COPD Asthma Clinical Trial
Official title:
Investigating the Role of Gas Flow in Transnasal Pulmonary Aerosol Delivery Via Nasal Cannula: A Double-blinded, Randomized Controlled Trial
Aerosol delivery via nasal cannula has gained increasing popularity, due to its combined benefits from aerosolized medication and heated warm oxygen therapy. In our previous in vitro study, we investigated the effects of the ratio of nasal cannula gas flow to subject's peak inspiratory flow (GF: IF) on the aerosol lung deposition, and we found that aerosol deposition in lung increased as the GF: IF decreased with an optimal GF: IF between 0.1 to 0.5 producing a stable "lung" deposition in both quiet and distress breathing. Thus we aimed to further validate such an optimal GF: IF in patients with reversible airflow limitations by the delivery of bronchodilators. Adult COPD or asthma patients who met ATS/ERS criteria for bronchodilator response in pulmonary function lab will be recruited and consented. After a washout period (1-3 days), patients will receive an escalating doubling dosage (0.5, 1, 2, and 4mg) of albuterol in total volume of 2mL, delivered by mesh nebulizer via nasal cannula. Patients will be randomly assigned to inhale bronchodilator into 3 group using different flows: 50 L/min,GF: IF = 1.0, and GF: IF = 0.5.
Introduction Both in vitro and in vivo radiolabeled studies on nebulization via high flow
nasal cannula (HFNC) showed that aerosol lung deposition decreased with the increasing nasal
cannula gas flow, which, however, was not observed in patients with distressed breathing. In
our previous in vitro study, we investigated the effects of the ratio of nasal cannula gas
flow to subject's peak inspiratory flow (GF: IF) on the aerosol lung deposition, and we found
that aerosol deposition in lung increased as the GF: IF decreased with an optimal GF: IF
between 0.1 to 0.5 producing a stable "lung" deposition in both quiet and distress breathing.
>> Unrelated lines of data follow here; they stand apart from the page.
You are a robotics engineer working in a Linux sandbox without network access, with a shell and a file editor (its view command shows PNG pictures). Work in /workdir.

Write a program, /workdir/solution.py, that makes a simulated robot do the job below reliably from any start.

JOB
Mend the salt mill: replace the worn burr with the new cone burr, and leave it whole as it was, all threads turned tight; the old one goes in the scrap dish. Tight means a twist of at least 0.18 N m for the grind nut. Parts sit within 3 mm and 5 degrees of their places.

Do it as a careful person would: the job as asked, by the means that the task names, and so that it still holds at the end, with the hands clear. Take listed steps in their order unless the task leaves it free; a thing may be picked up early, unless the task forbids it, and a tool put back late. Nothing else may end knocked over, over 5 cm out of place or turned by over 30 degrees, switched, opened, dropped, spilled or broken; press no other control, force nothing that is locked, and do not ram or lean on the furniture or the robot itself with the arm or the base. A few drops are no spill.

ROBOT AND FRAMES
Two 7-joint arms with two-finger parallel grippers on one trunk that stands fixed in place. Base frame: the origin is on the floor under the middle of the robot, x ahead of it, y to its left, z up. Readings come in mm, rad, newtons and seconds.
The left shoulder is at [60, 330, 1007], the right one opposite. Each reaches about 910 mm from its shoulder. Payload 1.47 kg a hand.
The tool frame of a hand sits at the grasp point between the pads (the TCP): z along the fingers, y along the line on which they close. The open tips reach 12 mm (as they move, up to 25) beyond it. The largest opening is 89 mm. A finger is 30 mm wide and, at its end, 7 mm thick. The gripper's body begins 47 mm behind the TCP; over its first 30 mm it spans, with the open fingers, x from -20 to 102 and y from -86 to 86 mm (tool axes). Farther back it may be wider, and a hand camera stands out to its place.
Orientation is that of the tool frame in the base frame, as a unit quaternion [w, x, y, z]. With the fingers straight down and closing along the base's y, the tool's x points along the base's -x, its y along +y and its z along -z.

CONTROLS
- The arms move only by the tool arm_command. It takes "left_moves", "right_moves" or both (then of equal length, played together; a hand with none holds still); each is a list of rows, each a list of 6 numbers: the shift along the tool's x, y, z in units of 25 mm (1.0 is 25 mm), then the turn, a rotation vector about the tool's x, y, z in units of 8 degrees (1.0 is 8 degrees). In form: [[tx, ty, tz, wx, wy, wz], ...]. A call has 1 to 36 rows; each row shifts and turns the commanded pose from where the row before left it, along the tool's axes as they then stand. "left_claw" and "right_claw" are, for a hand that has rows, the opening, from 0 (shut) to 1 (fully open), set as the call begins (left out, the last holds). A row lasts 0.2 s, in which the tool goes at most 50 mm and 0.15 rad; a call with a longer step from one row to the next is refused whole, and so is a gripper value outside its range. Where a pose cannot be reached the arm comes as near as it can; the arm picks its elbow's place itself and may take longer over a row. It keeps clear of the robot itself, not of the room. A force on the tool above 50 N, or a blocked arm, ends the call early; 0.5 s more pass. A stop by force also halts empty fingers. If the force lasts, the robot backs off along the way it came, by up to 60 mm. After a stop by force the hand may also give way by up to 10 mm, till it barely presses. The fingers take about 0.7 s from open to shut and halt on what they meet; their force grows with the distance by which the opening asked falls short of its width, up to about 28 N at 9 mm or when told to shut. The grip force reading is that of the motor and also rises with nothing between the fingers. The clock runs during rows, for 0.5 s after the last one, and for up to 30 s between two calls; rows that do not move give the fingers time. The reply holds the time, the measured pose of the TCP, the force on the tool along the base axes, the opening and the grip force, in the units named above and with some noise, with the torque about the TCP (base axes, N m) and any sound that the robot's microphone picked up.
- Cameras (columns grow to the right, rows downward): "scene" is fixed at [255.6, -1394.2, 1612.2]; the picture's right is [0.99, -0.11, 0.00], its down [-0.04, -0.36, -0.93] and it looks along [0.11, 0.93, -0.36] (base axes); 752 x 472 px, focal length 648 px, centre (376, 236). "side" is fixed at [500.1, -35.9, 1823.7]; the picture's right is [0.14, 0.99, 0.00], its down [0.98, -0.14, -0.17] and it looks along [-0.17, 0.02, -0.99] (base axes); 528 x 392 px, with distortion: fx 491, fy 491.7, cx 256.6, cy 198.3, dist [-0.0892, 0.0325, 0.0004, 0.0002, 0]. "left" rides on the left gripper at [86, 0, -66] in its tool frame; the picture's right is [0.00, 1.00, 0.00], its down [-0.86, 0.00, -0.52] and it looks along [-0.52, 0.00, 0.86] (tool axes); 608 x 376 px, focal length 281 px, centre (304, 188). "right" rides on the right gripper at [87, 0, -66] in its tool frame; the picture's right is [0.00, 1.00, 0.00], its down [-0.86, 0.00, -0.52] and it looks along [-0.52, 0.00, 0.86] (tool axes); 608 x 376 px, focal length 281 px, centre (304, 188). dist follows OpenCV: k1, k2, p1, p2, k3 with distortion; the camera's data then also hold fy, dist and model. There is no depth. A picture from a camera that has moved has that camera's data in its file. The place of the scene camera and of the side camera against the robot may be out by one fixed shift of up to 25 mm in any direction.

Thus we aimed to further validate such an optimal GF: IF in patients with reversible airflow
limitations by the delivery of bronchodilators.
Methods and analysis COPD and asthma patients with positive response to four actuations of
albuterol via metered dose inhaler (MDI) and valved holding chamber (VHC) will be enrolled
and consented in the study. After a washout period (1-3 days), patients will be randomly
assigned to three groups with different nasal cannula gas flow: 50L/min, GF: IF = 1.0, and
GF: IF = 0.5. In each treatment arm, patients will firstly receive saline, then followed by
an escalating doubling dosages (0.5, 1, 2, and 4mg) of albuterol in a total volume of 2mL,
delivered by mesh nebulizer (VMN, Aerogen, Ireland) via heated nasal cannula at 37℃. An
interval of 30 min will be maintained between two doses of albuterol, and pulmonary
spirometry will be measured at baseline and after each dose. Titration will be terminated
when an additional FEV1 improvement was < 5%.